Projeto foi aprovado em Comissão de Constituição e Justiça

A CCJ (Comissão de Constituição e Justiça) do Senado Federal aprovou nesta quarta-feira (13), em caráter terminativo, que presidiários monitorados eletronicamente paguem pelas despesas referentes à manutenção de tornozeleiras eletrônicas.

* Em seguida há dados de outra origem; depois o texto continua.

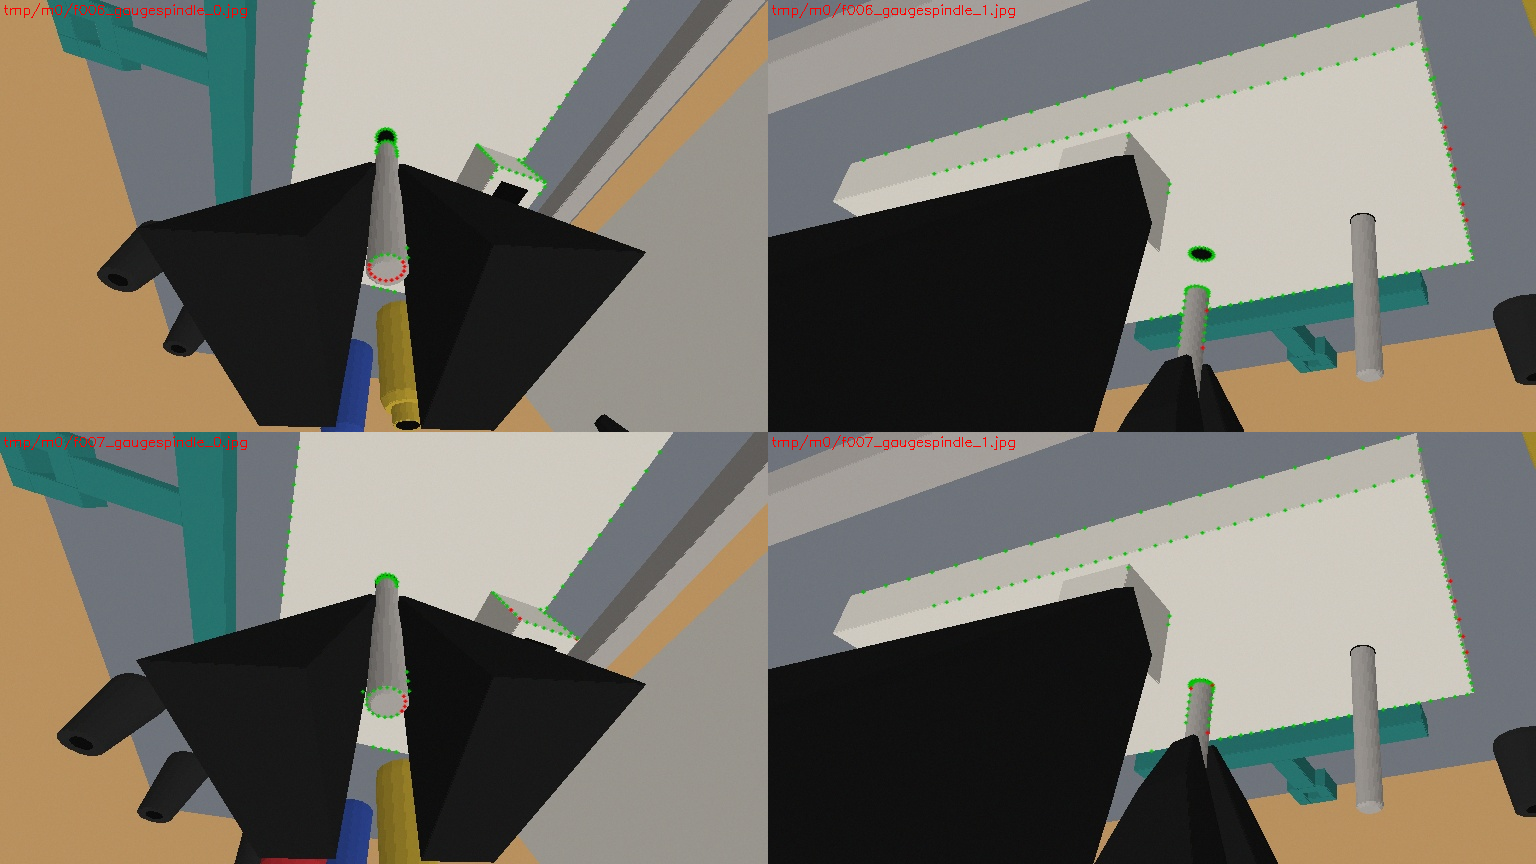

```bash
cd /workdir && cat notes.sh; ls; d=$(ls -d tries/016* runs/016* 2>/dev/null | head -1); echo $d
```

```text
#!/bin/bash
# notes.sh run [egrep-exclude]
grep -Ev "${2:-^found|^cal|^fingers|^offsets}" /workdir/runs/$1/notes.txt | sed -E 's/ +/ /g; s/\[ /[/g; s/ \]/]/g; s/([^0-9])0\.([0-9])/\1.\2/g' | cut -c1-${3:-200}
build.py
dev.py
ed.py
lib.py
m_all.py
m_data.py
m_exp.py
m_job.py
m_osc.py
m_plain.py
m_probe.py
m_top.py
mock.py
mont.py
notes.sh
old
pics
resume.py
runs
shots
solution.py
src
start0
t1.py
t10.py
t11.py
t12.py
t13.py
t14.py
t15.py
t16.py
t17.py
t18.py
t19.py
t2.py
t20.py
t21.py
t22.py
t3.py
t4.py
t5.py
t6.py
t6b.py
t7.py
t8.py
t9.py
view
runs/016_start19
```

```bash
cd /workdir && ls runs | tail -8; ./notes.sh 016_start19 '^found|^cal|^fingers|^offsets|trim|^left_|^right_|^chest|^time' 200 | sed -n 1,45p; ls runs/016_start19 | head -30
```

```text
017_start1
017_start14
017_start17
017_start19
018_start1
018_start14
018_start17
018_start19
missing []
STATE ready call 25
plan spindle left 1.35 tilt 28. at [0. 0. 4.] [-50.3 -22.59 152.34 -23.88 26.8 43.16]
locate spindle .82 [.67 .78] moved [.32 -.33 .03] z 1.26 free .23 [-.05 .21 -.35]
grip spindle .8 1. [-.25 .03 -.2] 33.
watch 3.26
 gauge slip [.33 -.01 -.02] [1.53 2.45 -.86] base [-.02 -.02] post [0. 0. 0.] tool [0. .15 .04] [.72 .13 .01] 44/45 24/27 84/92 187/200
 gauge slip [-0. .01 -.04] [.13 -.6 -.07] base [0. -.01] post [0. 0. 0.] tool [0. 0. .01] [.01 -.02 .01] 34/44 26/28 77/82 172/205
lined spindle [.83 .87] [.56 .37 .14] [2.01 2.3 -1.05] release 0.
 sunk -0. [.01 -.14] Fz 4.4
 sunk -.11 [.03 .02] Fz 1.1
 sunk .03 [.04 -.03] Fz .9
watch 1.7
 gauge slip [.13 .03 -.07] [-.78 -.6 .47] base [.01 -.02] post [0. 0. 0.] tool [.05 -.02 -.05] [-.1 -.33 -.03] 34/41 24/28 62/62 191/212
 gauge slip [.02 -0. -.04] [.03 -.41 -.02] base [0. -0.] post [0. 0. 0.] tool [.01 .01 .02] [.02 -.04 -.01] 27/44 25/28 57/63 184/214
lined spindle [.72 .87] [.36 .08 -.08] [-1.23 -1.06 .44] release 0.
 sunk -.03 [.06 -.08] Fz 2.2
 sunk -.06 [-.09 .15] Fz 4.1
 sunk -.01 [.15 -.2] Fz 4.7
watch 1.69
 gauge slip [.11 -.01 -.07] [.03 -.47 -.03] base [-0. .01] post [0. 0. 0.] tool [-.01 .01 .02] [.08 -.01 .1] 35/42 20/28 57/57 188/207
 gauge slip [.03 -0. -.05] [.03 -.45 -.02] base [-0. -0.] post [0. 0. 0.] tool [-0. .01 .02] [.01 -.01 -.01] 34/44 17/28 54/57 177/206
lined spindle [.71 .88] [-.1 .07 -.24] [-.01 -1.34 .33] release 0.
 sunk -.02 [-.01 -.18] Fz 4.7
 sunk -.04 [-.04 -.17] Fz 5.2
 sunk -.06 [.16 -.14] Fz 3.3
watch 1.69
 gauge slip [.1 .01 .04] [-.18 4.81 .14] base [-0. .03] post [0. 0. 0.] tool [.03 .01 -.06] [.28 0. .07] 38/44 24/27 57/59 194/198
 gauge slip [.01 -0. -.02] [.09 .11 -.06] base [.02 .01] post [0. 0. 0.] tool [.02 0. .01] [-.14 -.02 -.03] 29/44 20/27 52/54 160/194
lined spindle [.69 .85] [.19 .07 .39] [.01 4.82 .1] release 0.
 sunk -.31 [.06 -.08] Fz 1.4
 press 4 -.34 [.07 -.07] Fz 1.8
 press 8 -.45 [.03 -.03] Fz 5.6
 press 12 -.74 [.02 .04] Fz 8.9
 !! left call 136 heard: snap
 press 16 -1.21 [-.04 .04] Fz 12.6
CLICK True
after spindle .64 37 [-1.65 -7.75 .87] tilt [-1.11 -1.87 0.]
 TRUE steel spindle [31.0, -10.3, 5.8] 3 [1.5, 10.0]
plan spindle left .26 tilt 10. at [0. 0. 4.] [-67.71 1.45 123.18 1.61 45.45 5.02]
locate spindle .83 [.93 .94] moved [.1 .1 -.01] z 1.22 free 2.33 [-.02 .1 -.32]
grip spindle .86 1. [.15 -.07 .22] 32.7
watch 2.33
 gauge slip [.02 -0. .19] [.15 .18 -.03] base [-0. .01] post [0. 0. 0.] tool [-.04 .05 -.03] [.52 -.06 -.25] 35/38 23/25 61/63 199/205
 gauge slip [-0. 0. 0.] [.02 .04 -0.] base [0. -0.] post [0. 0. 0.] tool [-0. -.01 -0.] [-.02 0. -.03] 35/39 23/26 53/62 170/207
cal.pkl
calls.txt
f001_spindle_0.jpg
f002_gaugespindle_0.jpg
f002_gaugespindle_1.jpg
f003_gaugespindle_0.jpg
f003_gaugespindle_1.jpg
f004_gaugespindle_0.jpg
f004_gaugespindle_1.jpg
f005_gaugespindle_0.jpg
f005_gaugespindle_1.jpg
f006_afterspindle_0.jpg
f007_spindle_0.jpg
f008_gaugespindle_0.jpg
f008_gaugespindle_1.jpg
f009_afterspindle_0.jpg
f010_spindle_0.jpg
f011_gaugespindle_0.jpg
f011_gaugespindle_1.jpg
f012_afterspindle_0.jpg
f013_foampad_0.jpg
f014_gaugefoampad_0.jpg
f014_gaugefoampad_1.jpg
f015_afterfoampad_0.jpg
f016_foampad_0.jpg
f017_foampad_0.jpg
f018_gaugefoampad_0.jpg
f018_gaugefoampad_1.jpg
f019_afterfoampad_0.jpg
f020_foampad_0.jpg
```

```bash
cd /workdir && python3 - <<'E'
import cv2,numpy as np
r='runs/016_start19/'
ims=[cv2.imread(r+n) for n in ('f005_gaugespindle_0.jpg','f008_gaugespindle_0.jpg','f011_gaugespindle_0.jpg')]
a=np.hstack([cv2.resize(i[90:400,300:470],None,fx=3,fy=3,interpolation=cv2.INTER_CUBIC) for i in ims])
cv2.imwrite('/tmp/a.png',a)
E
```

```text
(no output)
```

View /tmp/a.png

A proposta é que a medida seja inclusa na Lei de Execução Penal do Brasil. Aprovado em caráter terminativo na CCJ, o projeto pode ir direto para a votação na Câmara dos Deputados, caso não haja recurso antes do plenário.

O projeto foi elaborado pelo senador Paulo Bauer (PSDB), de Santa Catarina. Segundo o texto da proposta, o presidiário que receba por trabalho exercido poderá ter as despesas com os custos da manutenção da tornozeleira descontados diretamente do salário.

Atualmente, existem mais de 18 mil pessoas em todo o Brasil sob vigilância eletrônica, segundo o Depen (Departamento Penitenciário Nacional). Por mês, R$ 300 mil em recursos públicos são gastos com a manutenção dessas fiscalizações.

No texto do projeto, o senador Bauer “inchou” as despesas, dizendo que os custos com os equipamentos chegam a R$ 23 milhões para lidar com 40 mil monitorados. “A sociedade brasileira não pode e não deve arcar com esse custo”, justifica o parlamentar.